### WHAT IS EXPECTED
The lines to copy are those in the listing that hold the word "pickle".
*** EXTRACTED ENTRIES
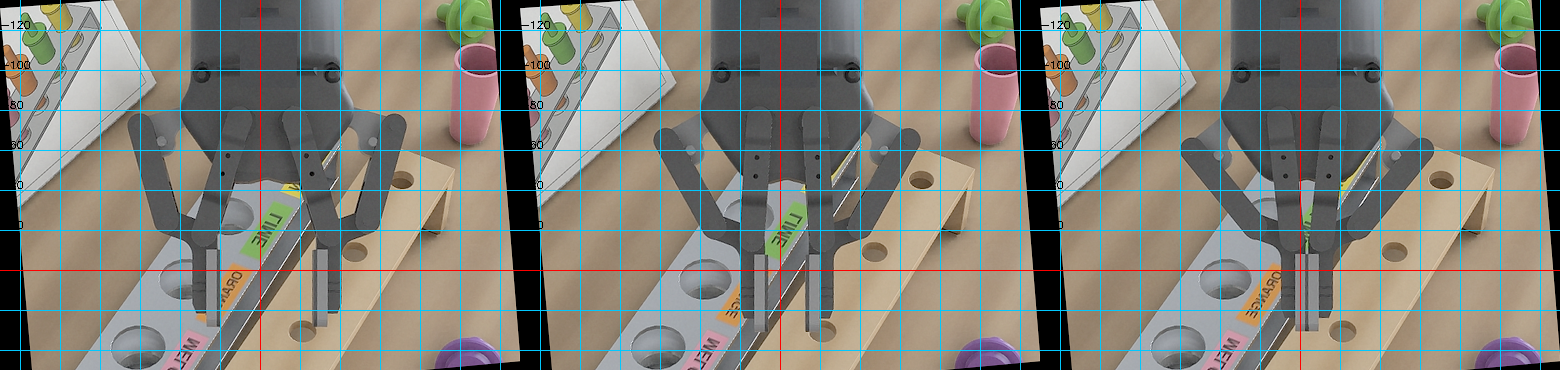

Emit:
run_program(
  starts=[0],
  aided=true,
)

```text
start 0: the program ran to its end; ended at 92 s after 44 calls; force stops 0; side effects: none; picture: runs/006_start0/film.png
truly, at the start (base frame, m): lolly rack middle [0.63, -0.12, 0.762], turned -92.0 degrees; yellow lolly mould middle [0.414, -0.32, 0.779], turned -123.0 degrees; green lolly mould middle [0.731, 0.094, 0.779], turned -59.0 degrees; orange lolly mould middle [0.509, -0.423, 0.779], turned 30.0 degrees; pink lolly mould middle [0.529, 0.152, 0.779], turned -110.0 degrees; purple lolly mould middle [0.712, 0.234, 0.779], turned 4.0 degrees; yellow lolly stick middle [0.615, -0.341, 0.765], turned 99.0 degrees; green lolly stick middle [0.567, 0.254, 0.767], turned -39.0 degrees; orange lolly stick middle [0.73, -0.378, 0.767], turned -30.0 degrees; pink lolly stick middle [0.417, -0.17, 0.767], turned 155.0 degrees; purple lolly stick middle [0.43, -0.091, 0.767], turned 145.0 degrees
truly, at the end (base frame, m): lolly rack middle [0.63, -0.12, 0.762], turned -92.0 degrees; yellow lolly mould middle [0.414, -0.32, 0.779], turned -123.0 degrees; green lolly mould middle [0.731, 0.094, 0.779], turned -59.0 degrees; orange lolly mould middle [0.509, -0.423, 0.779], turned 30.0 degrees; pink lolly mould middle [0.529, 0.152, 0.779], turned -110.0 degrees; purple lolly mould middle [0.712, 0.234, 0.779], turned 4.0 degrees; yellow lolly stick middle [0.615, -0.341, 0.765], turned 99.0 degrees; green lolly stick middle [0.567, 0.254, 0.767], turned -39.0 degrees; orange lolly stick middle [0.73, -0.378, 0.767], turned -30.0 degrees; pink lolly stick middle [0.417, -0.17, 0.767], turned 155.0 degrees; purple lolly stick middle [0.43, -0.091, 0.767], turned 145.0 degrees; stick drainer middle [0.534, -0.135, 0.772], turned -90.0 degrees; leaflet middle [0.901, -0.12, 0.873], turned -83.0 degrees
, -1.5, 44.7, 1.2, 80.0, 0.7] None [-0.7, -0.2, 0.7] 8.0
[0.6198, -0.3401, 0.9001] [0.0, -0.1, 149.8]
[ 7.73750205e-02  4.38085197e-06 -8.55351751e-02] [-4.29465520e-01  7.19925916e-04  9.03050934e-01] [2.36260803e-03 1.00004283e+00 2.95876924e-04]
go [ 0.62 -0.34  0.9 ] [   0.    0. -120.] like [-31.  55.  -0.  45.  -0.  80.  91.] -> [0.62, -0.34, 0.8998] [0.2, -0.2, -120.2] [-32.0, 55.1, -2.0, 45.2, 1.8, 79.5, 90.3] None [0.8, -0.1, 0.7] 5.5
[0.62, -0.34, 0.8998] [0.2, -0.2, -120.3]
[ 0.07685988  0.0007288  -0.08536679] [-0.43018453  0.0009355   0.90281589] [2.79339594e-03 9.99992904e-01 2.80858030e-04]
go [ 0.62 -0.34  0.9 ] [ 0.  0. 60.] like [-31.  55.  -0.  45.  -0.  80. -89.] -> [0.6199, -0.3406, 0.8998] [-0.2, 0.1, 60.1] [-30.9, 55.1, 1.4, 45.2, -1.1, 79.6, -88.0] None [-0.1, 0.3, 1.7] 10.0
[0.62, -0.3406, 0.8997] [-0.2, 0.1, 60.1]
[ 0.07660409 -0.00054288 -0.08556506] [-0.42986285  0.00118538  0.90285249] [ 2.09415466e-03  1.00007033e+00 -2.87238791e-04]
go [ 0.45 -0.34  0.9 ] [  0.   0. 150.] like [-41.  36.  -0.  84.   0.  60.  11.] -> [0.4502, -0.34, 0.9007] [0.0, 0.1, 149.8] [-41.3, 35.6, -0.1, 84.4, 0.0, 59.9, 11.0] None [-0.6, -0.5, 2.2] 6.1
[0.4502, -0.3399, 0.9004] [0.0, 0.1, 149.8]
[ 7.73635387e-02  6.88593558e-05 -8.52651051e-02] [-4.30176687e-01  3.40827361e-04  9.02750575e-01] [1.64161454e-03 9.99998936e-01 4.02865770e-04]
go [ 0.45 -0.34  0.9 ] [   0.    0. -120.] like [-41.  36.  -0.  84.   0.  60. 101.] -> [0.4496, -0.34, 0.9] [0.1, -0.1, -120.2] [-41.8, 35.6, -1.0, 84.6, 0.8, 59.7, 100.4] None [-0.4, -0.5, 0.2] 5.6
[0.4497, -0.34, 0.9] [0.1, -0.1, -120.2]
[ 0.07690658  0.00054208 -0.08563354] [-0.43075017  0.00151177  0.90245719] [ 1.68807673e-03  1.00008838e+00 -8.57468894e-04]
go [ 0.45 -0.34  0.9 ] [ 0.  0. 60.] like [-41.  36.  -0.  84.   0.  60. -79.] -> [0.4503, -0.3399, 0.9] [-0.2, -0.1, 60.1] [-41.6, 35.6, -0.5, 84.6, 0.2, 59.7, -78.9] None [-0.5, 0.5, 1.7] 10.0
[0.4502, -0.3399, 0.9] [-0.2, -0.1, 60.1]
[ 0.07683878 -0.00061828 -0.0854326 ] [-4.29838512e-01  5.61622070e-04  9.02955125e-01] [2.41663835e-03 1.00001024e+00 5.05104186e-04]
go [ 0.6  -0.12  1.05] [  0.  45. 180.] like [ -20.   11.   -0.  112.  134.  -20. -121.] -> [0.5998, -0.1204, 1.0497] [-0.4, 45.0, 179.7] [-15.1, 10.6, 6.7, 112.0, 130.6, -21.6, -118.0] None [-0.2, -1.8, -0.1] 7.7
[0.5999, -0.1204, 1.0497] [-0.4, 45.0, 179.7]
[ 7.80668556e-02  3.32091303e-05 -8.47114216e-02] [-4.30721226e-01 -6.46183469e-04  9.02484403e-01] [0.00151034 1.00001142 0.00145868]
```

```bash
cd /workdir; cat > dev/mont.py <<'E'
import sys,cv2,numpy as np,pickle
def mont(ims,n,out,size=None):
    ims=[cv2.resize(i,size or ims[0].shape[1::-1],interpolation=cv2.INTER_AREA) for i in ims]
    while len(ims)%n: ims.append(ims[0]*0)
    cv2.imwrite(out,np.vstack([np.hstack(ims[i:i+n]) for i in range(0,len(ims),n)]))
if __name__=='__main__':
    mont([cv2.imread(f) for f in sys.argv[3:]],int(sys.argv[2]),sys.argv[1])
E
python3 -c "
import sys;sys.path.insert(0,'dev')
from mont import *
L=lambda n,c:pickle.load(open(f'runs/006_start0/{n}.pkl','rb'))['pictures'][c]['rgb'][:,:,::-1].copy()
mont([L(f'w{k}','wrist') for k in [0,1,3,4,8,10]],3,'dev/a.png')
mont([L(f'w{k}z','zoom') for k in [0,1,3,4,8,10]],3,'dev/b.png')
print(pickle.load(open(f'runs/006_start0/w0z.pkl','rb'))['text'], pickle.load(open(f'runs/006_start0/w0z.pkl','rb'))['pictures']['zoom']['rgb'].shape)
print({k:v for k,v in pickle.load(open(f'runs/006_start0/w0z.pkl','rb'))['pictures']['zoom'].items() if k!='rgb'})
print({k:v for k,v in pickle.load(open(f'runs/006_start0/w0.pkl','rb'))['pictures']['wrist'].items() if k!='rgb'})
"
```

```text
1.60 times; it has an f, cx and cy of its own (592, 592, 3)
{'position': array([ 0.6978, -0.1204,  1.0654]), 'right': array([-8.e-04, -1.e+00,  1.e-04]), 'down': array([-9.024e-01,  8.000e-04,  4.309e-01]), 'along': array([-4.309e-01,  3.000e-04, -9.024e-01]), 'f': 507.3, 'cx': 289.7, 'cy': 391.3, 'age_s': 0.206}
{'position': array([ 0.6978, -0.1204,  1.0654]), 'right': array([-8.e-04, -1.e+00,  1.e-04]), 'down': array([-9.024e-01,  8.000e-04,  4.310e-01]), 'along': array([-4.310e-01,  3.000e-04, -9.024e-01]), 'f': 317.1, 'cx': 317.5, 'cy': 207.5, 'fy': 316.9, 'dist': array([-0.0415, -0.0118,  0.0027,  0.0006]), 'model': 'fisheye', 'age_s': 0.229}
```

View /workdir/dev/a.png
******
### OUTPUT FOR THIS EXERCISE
import sys,cv2,numpy as np,pickle
L=lambda n,c:pickle.load(open(f'runs/006_start0/{n}.pkl','rb'))['pictures'][c]['rgb'][:,:,::-1].copy()
print(pickle.load(open(f'runs/006_start0/w0z.pkl','rb'))['text'], pickle.load(open(f'runs/006_start0/w0z.pkl','rb'))['pictures']['zoom']['rgb'].shape)
print({k:v for k,v in pickle.load(open(f'runs/006_start0/w0z.pkl','rb'))['pictures']['zoom'].items() if k!='rgb'})
print({k:v for k,v in pickle.load(open(f'runs/006_start0/w0.pkl','rb'))['pictures']['wrist'].items() if k!='rgb'})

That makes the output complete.